Tax Burdens and Economic Growth – Answering the Objections

by Mike Kimel

Tax Burdens and Economic Growth – Answering the Objections

This piece is cross-posted with the Presimetrics Blog.

Consistent with findings in Presimetrics, the book I wrote with Michael Kanell which will be released in August, I’ve had some posts whose results contradict standard economic theory. In some cases, readers have insisted that the results must be some sort of anomaly. Perhaps the biggest offender is a graph which appeared in this post. The graph shows growth rates in real GDP per capita by Presidency, where each President is color coded by whether he increased the tax burden (in this case defined as federal government revenues as a share of GDP) or decreased it:

Figure 1

The graph shows that Presidents who cut the tax burden produced slower growth, on average, than Presidents who increased the tax burden. For many people, this doesn’t make sense at all. (An explanation for why these results show up is provided here. Now, I’ve already some of the objections that have been raised to this, mostly in private or in comments at the Angry Bear blog. In fact, the graph above by itself answers one of the objections – I was told many times that FDR only produced faster growth because the economy accelerated during World War 2. Thus, the graph only shows FDR’s results through 1938, which avoids the war, the build-up to the war, and even Lend Lease.

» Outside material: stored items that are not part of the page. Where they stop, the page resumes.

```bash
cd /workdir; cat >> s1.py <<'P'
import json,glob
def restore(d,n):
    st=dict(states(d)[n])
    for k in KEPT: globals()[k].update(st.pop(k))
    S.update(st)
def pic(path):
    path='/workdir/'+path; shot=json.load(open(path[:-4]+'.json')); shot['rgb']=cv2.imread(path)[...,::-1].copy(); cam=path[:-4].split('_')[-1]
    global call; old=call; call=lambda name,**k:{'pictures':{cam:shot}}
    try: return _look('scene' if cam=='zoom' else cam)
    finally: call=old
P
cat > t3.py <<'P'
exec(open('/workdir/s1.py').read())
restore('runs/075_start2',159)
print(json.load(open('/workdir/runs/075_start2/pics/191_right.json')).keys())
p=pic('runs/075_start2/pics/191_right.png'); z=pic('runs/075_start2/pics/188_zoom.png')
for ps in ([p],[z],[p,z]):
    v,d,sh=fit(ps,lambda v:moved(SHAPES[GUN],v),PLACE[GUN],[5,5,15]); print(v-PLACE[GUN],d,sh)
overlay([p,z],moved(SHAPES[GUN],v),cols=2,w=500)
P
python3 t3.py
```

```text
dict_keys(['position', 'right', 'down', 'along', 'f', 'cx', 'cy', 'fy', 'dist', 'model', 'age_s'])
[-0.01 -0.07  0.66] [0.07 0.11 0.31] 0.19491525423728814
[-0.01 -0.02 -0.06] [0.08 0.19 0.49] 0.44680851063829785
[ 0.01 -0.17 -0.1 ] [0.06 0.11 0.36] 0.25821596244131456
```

Another criticism is that somehow the fact that I’m assuming that Presidents have an effect on the economy is the problem, and that a better way to do this is to look at the business cycle. But I’ve had posts looking at the business cycle, and increasing tax burdens doesn’t look all that much better as an economic strategy across the business cycle either. For instance, consider the following graph, one of several fairly damning graphs I posted here and here:

Figure 2

If cutting the tax burdens is the right prescription during a recession, it isn’t evident from the above graph.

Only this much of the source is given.